Люди, которые знали эту разделённую пару, заявляли: «Дети! Им не хватает детей! Тогда бы всё изменилось, их бы это объединило!»

Увы, но это не так. Их заключения и решение ложны. Он не любитель шума и суеты, она слишком глупа – какое воспитание получили бы их дети? Кем они станут в будущем? Он бы отстранился и тратил минимум времени – ему неинтересно всё, что вне его реальности боли, а она – часто бы жалела, потакала любым капризам и учила бы детей тому, что надо быть терпеливыми к обидчикам и любить всех, несмотря на то, что они делают.

Каждый день в семье Миддлс похож на предыдущий. День Сурка. Даже праздникам не было места в их половинчатом мире.

Всё та же декабрьская суббота.

Всё как всегда. Он на втором этаже – в своём мире, она на первом занимается уборкой. Время 19:00. Пора. Генри выходит на улицу – по расписанию встреча с коллегами. Ингрид смотрит на закрывающуюся дверь – громкое хлопанье, и внутри неё что-то очередной раз ломается. Слёзы, бессилие.

По ту стороны двери вечер, темнота, фонари, зима, огромные сугробы. Снег блестит, словно жемчуг на шее любимой женщины. Дороги покрыты льдом, ветер. Закрыв дверь за собой, профессор ощутил лёгкую свободу. Вдруг с неба посыпались снежинки…тысячи, миллионы, миллиарды снежных маленьких хлопьев.

– Снег…я помню… Прости.

Шаг от двери, другой – чувство свободы увеличивалось. Каждый шаг становился легче, приносил всё больше радости. Ожил! Ура! И так каждую субботу. На мгновение, на время пути от дома до бара – оживает. Атмосфера в доме топит его, угнетает. Дом – это ловушка, улица – свобода.

Вот и бар, «Дикая жизнь». Интересное и в то же время нелепое название для бара, хотя и вполне логичное. Настроение спадает с каждым шагом.

Шаг, ещё шаг, лёд, яркий свет, машина, боль, темнота.

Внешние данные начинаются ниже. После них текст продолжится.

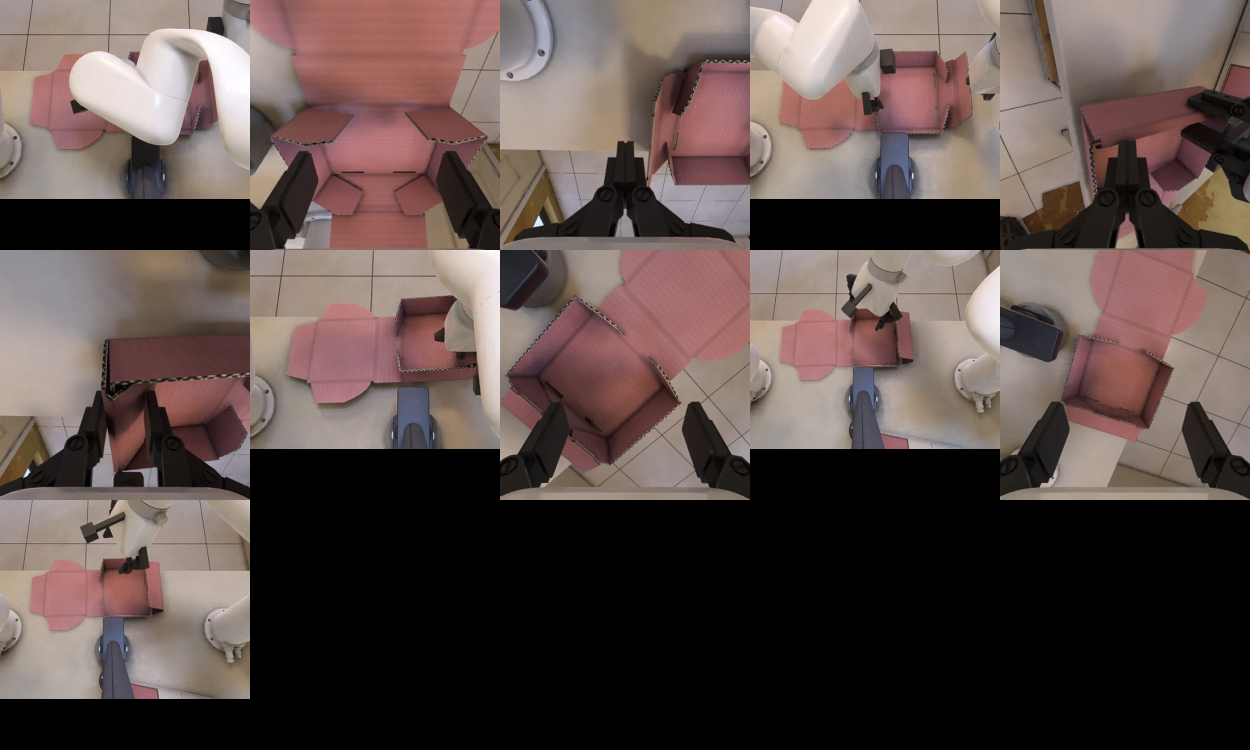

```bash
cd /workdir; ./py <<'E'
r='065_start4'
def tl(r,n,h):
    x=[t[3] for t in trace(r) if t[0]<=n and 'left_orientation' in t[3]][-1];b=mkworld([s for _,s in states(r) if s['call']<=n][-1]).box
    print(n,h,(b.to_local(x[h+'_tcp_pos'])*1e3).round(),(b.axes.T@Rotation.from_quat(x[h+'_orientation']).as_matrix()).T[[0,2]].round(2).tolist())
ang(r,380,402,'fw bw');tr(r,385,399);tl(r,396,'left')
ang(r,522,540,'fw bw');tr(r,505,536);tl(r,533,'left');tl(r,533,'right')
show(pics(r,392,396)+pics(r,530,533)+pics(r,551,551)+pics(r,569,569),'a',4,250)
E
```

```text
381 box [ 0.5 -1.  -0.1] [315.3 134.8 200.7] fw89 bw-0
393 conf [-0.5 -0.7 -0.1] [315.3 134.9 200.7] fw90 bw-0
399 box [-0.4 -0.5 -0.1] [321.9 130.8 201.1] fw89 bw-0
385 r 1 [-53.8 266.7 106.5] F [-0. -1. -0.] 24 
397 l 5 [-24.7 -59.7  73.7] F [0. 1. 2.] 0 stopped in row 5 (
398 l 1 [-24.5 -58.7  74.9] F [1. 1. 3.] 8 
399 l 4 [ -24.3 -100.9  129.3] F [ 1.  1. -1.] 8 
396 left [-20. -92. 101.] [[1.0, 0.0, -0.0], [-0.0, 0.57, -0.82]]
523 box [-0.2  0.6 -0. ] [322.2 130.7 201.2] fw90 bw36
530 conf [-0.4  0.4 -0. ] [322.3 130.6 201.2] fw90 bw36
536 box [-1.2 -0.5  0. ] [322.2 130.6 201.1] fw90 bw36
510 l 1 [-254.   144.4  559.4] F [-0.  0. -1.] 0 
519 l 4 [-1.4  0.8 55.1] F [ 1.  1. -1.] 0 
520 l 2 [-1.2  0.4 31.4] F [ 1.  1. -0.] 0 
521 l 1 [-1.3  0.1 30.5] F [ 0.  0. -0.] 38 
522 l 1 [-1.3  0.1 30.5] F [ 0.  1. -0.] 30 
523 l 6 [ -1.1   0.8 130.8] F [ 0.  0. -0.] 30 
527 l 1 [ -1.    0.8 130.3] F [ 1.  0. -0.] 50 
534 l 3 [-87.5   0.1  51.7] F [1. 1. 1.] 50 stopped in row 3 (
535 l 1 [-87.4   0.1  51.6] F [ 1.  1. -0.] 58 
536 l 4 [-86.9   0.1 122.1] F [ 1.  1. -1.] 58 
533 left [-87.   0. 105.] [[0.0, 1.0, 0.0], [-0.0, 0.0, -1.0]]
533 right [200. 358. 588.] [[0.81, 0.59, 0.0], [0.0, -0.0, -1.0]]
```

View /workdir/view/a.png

– Добрый вечер, Ингрид Миддлс?

– Да.

– Меня зовут Ричард Престон, я врач центральной больницы. Ваш муж находится в тяжёлом состоянии. Водитель не справился с управлением…

– Хорошо, выезжаю…

Капельница, больничный запах, Генри.

– Здравствуйте, Миссис Миддлс, присядьте.

– Хорошо.

– Травмы Вашего мужа совместимы с жизнью. Однако компьютерная томография диагностировала гематому мозга…с двух сторон. Мы проведём все необходимые исследования.

– Хорошо.

– Жизнь Вашего мужа в опасности. Любой удар может привести к летальному исходу.

– Хорошо, я поняла.

– Эм… Оставлю Вас наедине…

Врач был смущён такой безразличной реакцией, но он не знал эту семью, их жизнь. Они оба слишком устали от череды закрытия друг от друга.

«Месяц?.. Неделя?.. Пара дней? Интересно сколько он протянет?», – думала Ингрид, – Что если ему осталась неделя?.. Что если они не смогли найти тромб в сосуде? Не буду его обнадёживать. Неделя. Посмотрим, как ты запоёшь, узнав, что тебе осталась неделя! Сможешь ли ты быть по-прежнему безразличным ко мне?»

– Генри, – внезапно комок из горькой воды подступил, кажется, что она сама поверила в свою ложь, максимально вжилась в роль, – Генри…меньше недели. Неделя, у нас есть неделя… У ТЕБЯ есть неделя. Неужели всё? – Ингрид полностью приняла свою же ложь и начала жить в её реальности. Она была на распутье облегчения, радости и горя, боли. Слёзы.

– Ты же знаешь, что я не очень доверяю больницам.

Сказал это, несмотря на то, что его жена тоже работала в больнице. Его слова являлись камнем и для неё…

– Нет, я впервые об этом слышу…

– Если мне суждено, значит, суждено. Я давно уже готов.

– Хорошо.

Их диалог был настолько отчужденным, насколько это возможно. Они никогда не слушали друг друга и не понимали, не пытались. Ингрид приняла, давно уже приняла тот факт, что она ему безразлична. С каждым днём надежда на то, что всё измениться умирала, в этот же час всё решилось – ничего не измениться. НИ-ЧЕ-ГО.